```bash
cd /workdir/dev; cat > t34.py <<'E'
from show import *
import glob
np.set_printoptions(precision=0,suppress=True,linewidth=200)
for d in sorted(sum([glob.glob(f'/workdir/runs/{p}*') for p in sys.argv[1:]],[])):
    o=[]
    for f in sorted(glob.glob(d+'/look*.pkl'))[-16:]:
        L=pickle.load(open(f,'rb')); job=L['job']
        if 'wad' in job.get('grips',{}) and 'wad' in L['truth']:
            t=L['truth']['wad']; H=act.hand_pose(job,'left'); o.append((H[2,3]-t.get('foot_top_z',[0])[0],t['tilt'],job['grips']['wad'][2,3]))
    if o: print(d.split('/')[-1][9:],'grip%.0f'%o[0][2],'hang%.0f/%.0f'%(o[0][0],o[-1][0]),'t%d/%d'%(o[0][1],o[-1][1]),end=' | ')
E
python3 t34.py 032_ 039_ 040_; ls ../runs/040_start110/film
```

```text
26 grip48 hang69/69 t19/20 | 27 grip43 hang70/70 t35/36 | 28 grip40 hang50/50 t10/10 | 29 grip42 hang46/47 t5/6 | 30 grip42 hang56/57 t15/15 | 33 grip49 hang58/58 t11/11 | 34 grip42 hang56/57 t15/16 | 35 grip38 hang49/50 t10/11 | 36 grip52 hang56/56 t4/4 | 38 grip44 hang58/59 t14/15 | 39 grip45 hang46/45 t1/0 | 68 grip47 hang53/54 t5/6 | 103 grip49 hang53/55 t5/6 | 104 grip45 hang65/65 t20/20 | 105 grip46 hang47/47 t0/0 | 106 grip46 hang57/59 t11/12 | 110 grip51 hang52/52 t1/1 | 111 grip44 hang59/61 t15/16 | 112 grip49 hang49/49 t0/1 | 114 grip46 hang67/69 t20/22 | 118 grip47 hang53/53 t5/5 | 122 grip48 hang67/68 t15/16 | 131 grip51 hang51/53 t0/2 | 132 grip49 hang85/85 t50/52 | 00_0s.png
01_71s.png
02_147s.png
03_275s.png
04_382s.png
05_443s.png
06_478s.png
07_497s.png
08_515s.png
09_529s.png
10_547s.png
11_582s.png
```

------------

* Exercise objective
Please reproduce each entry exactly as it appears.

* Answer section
```bash
cd /workdir/dev; cat > t34.py <<'E'
from show import *
import glob
np.set_printoptions(precision=0,suppress=True,linewidth=200)
for d in sorted(sum([glob.glob(f'/workdir/runs/{p}*') for p in sys.argv[1:]],[])):
    o=[]
    for f in sorted(glob.glob(d+'/look*.pkl'))[-16:]:
        L=pickle.load(open(f,'rb')); job=L['job']
        if 'wad' in job.get('grips',{}) and 'wad' in L['truth']:
            t=L['truth']['wad']; H=act.hand_pose(job,'left'); o.append((H[2,3]-t.get('foot_top_z',[0])[0],t['tilt'],job['grips']['wad'][2,3]))
    if o: print(d.split('/')[-1][9:],'grip%.0f'%o[0][2],'hang%.0f/%.0f'%(o[0][0],o[-1][0]),'t%d/%d'%(o[0][1],o[-1][1]),end=' | ')
E
python3 t34.py 032_ 039_ 040_; ls ../runs/040_start110/film
```

```text
26 grip48 hang69/69 t19/20 | 27 grip43 hang70/70 t35/36 | 28 grip40 hang50/50 t10/10 | 29 grip42 hang46/47 t5/6 | 30 grip42 hang56/57 t15/15 | 33 grip49 hang58/58 t11/11 | 34 grip42 hang56/57 t15/16 | 35 grip38 hang49/50 t10/11 | 36 grip52 hang56/56 t4/4 | 38 grip44 hang58/59 t14/15 | 39 grip45 hang46/45 t1/0 | 68 grip47 hang53/54 t5/6 | 103 grip49 hang53/55 t5/6 | 104 grip45 hang65/65 t20/20 | 105 grip46 hang47/47 t0/0 | 106 grip46 hang57/59 t11/12 | 110 grip51 hang52/52 t1/1 | 111 grip44 hang59/61 t15/16 | 112 grip49 hang49/49 t0/1 | 114 grip46 hang67/69 t20/22 | 118 grip47 hang53/53 t5/5 | 122 grip48 hang67/68 t15/16 | 131 grip51 hang51/53 t0/2 | 132 grip49 hang85/85 t50/52 | 00_0s.png
01_71s.png
02_147s.png
03_275s.png
04_382s.png
05_443s.png
06_478s.png
07_497s.png
08_515s.png
09_529s.png
10_547s.png
11_582s.png
```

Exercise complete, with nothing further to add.